Your cancer

Living with the disease


Nutrition and cancer

Almost 40% of cancers are avoidable, of which 16 to 20% are linked to alimentary factors. If food itself does not allow to avoid the risk of cancer or cannot cure the illness, there are good hygiene and diet-related habits to adopt to prevent primarily (to avoid the appearance of a cancer) and to prevent secondarily (in case of cancer during treatment or remission).

The impact of diet on treatment

Can I drink alcohol during my treatment?

Drinking alcohol is the first purveyor of cancer with a hygiene/diet-related origin (around 8%) after tobacco. Alcohol, if it is not formally contraindicated in case of cancer, remains not recommended and drinking it must remain strictly occasional. You must not exceed 2 glasses a day and must not drink every day. In any case, you must make sure that alcohol is compatible with thetreatment you are receiving on an anti-tumoral level (in particular, in the scope of a therapeutic trial), but also support care treatments (possible interaction with painkillers, in particular morphine).

What diet should I follow?

Food must be balanced, without any specific rule. No diet has been proven in terms of preventing and treating cancer. The keto diet, or fasting (even intermittently) are not recommended. If it is true that tumour cells consume more sugar than healthy cells, it has never been proven in humans that a carbohydrate-free diet or fasting reduce the risk of cancer or increases the effectiveness of the treatment. On the contrary, with the risk of malnutrition being greater in case of cancer, any restrictive diet is not to be prescribed under current knowledge. An exception is made if a prolonged corticosteroid therapy is indicated, in this case, rapid intake of salt and sugar must be limited.

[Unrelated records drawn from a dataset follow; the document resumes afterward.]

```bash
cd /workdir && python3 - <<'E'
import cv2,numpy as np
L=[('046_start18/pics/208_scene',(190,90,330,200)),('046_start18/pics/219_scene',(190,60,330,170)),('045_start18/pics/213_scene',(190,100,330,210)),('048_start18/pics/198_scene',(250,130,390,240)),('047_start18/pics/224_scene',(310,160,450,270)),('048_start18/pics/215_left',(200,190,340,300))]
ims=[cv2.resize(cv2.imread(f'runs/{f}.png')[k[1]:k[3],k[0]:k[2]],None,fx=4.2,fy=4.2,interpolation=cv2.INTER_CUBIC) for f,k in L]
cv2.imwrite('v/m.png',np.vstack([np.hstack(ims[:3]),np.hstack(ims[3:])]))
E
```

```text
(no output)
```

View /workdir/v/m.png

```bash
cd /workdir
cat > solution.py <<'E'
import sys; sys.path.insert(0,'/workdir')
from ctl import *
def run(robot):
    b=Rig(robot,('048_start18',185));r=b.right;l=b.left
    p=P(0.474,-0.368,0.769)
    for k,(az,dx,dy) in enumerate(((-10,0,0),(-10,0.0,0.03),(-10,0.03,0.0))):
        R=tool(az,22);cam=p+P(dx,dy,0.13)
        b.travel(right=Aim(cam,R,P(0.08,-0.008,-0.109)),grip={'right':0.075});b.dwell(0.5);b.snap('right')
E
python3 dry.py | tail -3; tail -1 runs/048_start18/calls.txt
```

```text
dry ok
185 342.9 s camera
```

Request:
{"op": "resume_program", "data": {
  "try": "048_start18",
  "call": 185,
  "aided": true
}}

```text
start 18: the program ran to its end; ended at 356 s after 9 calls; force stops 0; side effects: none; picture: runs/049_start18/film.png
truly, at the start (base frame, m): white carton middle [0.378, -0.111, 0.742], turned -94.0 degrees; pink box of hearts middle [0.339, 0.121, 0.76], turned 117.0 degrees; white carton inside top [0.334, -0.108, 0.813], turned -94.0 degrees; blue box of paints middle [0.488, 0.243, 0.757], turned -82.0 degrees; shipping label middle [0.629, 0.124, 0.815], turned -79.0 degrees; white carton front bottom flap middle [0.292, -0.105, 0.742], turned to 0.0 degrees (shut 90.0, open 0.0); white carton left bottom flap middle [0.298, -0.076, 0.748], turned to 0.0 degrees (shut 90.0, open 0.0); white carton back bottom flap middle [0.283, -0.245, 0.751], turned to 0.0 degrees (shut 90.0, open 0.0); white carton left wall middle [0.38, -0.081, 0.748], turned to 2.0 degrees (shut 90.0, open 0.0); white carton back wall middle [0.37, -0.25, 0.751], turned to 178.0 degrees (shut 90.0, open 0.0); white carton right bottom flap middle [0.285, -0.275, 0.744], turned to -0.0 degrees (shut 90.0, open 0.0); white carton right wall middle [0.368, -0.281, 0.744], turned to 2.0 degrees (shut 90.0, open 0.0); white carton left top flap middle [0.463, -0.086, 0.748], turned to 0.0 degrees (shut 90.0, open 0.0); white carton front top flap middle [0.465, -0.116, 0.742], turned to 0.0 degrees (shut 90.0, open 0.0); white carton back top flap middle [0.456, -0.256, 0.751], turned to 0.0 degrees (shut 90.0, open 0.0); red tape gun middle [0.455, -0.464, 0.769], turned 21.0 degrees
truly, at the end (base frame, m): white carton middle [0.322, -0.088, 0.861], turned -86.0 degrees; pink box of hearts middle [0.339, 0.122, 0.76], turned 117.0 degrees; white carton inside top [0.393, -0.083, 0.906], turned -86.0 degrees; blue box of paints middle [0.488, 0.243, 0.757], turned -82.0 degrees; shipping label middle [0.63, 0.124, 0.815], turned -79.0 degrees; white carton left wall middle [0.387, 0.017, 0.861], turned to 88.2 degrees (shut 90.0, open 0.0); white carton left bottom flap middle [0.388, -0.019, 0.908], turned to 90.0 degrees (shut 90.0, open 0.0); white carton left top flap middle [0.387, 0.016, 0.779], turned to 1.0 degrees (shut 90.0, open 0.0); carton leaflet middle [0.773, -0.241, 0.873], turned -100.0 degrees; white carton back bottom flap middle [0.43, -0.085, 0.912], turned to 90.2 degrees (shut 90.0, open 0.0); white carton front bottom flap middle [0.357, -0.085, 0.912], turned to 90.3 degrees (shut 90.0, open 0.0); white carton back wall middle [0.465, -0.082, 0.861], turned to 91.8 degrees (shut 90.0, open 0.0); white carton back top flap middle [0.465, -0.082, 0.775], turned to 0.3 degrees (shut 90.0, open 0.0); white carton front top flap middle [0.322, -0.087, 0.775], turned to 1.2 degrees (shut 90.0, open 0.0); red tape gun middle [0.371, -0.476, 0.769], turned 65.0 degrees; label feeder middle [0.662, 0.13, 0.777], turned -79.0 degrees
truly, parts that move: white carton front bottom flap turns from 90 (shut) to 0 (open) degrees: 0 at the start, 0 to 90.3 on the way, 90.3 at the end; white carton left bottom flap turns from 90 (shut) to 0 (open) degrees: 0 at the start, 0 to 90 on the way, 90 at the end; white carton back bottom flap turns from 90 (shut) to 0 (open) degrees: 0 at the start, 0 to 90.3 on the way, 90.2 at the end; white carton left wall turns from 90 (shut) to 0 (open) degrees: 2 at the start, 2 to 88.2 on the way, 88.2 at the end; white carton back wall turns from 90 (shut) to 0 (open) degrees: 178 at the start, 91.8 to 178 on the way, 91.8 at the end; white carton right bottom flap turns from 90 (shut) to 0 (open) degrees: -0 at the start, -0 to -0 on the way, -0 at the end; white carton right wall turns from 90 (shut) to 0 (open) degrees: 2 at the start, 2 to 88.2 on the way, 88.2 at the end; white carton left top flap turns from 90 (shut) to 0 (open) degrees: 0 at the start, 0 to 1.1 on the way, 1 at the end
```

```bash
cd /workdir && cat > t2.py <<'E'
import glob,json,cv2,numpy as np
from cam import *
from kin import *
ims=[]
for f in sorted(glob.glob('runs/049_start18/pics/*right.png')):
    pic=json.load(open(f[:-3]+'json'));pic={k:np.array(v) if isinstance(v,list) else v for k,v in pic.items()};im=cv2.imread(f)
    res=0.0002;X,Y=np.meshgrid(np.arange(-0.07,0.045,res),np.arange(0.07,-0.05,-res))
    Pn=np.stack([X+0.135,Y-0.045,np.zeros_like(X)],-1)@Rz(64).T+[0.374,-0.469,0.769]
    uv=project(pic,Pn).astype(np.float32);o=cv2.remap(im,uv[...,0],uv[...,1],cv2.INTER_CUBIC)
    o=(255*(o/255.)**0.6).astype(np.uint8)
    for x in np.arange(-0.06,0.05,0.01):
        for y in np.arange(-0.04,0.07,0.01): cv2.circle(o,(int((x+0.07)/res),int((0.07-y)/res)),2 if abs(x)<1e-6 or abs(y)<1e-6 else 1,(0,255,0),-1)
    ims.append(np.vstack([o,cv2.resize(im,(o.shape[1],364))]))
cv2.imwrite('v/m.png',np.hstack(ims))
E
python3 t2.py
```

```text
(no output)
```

Which foods should I favour/avoid?

No food by itself is capable of acting as an anti-cancer remedy, but the role of certain foods is now well-known. Red meats and cold meats increase the risk of cancers, in particular digestive cancers.

They must not be consumed daily. Food rich in fibres and vegetables must be favoured.

Must I take food supplements?

When the diet is balanced, no supplement, in particular with vitamins, is necessary. On the contrary, taking supplements excessively, like beta-Carotene, can induce an excess risk of cancer. In addition, supplements, including those of a natural origin, have a risk of interaction with a certain number of cancer treatments. Generally speaking, do not take any supplements with or without a medical prescription (vitamins, phytotherapy, homeopathy) before having discussed this with your oncologist. 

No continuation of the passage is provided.